From the summit I had a nice look down the precipitous north face, layered in steep icy snow. All around us massive barren summits drove out from the valley floor many of which I had the luck of reaching in recent years. I certainly wasn’t expecting views like this! We hung out as long as possible but the chilled October air, bolstered by the soon to be setting son, eventually motivated us off the summit and back towards the lakes far below.

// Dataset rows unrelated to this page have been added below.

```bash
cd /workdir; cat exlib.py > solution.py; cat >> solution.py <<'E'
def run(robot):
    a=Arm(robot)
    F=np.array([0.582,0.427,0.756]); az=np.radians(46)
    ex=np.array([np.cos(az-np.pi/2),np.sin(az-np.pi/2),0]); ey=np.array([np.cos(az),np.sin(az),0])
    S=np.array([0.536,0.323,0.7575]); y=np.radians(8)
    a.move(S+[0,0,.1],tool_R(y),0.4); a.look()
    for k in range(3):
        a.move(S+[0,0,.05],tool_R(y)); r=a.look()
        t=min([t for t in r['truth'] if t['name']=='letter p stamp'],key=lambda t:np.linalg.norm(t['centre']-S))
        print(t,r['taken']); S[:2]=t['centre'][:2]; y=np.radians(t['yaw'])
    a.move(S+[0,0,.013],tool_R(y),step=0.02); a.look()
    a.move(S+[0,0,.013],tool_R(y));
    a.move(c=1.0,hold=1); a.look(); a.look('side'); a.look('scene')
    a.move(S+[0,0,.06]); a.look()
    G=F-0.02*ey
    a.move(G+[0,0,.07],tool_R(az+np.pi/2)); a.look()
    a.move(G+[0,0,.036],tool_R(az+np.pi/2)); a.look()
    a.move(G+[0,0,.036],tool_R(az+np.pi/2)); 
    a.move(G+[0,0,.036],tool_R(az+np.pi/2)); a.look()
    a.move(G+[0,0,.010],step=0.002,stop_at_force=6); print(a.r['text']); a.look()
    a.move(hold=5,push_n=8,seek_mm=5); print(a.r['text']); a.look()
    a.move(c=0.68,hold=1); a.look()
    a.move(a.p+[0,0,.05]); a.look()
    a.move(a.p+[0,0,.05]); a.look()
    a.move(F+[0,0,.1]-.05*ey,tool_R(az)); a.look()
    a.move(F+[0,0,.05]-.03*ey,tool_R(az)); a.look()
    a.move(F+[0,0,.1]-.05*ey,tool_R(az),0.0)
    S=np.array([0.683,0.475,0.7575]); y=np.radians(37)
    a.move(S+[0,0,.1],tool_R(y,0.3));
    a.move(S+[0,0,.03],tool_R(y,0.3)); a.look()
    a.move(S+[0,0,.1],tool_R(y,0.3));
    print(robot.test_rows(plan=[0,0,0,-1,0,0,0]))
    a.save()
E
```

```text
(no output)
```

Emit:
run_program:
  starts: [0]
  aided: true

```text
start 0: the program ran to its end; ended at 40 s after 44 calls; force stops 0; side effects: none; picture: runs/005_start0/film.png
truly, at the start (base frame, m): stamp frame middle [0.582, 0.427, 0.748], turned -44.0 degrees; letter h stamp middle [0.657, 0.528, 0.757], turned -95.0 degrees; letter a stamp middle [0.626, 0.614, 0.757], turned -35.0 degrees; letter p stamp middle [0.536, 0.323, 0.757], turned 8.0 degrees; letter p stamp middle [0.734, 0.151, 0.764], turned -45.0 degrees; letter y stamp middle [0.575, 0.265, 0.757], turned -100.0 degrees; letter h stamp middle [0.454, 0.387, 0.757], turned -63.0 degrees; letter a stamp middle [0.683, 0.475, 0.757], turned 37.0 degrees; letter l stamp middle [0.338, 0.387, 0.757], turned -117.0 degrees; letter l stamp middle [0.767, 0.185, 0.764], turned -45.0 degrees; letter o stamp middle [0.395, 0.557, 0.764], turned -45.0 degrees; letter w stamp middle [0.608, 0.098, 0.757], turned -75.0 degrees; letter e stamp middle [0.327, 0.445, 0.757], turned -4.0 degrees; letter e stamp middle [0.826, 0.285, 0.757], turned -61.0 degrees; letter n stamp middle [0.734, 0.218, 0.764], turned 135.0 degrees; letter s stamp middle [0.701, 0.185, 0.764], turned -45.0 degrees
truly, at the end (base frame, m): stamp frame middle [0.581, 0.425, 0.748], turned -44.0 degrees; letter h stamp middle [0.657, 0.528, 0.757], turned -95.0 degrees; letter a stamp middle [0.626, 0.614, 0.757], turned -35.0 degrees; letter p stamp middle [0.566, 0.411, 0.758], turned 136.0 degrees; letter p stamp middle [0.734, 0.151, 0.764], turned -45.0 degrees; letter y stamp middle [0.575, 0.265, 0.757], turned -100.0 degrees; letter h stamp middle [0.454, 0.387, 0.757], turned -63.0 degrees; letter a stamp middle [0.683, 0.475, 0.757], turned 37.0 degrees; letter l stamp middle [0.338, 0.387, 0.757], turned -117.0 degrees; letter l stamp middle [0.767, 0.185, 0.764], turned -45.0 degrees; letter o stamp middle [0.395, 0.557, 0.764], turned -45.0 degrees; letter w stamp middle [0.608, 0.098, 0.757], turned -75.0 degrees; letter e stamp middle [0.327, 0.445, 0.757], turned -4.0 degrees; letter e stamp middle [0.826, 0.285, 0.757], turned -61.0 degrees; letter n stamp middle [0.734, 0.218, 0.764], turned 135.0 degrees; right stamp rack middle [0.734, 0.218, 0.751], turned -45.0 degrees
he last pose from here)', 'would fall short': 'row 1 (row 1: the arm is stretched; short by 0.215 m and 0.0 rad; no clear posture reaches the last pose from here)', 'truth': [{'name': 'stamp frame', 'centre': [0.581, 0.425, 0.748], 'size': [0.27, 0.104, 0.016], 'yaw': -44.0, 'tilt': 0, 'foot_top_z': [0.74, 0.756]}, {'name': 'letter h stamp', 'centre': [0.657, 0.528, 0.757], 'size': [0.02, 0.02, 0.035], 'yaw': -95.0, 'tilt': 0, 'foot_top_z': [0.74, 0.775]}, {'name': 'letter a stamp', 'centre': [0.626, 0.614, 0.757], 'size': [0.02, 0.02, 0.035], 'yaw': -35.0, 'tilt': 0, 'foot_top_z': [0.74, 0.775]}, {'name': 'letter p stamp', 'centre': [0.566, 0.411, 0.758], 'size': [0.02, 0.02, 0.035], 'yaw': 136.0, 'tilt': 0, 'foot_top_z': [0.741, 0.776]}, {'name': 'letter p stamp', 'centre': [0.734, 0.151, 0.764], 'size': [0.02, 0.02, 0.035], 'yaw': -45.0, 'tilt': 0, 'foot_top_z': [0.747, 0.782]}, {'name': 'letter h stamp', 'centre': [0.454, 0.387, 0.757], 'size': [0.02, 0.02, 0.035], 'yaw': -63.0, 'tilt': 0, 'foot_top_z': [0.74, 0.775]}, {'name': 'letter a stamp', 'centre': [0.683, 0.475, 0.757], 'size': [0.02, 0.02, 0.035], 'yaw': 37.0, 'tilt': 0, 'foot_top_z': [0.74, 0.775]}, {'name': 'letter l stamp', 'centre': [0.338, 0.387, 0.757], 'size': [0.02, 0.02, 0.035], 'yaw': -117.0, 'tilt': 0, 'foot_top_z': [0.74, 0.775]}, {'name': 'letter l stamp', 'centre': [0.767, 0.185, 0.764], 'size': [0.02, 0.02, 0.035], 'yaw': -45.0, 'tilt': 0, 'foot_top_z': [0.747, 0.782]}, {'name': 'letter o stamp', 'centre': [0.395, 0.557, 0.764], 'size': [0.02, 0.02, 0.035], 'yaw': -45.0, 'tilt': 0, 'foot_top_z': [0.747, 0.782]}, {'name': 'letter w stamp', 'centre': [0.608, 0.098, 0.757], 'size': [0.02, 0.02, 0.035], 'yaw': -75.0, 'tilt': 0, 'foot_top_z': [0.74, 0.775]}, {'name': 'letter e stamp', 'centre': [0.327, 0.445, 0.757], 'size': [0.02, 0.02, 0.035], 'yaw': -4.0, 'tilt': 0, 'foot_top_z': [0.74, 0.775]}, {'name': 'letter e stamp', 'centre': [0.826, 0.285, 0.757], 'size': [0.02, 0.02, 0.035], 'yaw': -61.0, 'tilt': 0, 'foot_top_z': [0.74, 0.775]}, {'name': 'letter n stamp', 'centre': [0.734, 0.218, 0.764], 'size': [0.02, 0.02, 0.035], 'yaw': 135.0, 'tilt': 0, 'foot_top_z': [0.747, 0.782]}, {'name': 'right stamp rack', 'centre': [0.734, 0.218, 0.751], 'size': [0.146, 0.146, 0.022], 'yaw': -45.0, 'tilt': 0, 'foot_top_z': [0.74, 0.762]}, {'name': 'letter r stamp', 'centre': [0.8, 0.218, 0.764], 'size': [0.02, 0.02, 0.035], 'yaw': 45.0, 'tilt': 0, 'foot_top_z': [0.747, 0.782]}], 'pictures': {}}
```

Mount Marriott and Nequatque are the tall ones at left meanwhile Birkenhead Peak takes up residence on the right side of the valley
Melvin Peak off in the distance
Andrea and I in front of Saddlebag Lakes
Group shot on the summit
Looking down the north face
Ostinato Peak in front of Mount Mclean, which I did last year with Brayden

Thankfully, the loose terrain we had to treadmill up on the ascent now made for a super fun and fast boot ski down. I avoided the rocky outcroppings we had relied on for the way up and weaved through areas of the small scree for a faster descent. 30 minutes after leaving the summit we were back at the lakes and making our way towards the forest. The steep gully before the lakes was actually quite easy to descend as well and before we knew it we were in the cooling air of the trees. Our route back was easy enough until we reached the major section of deadfall. This time, I watched the trail more closely and noticed fresh cuts in the wood further skiers left. I followed the faint path all the way to the cutblock without hitting any major deadfall. Looking back from the cutblock I could see why we had missed the turn off as it’s well obscured.

Easy terrain on the way down
Halfway down
Back at the lakes
Day light was just starting to fade
Sunset over the valley!
Not as bad as it looks now that we found the correct path
Sean’s truck on the way out (we ran into him driving in)

From the cutblock we had a short descent back to the car and then our drive out and back across the bridge went unimpeded. Andrea and I stopped in Whistler for some Avalanche Pizza and reached home at a nice reasonable hour.

It’s a shame access has been so tricky in this area. It’s a truly amazing part of the range and I sincerely hope they find a way to keep it open for the future. I have many more peaks I’d like to check out in the area, but I’m thankful to have at least hike up the tallest one in the mean time!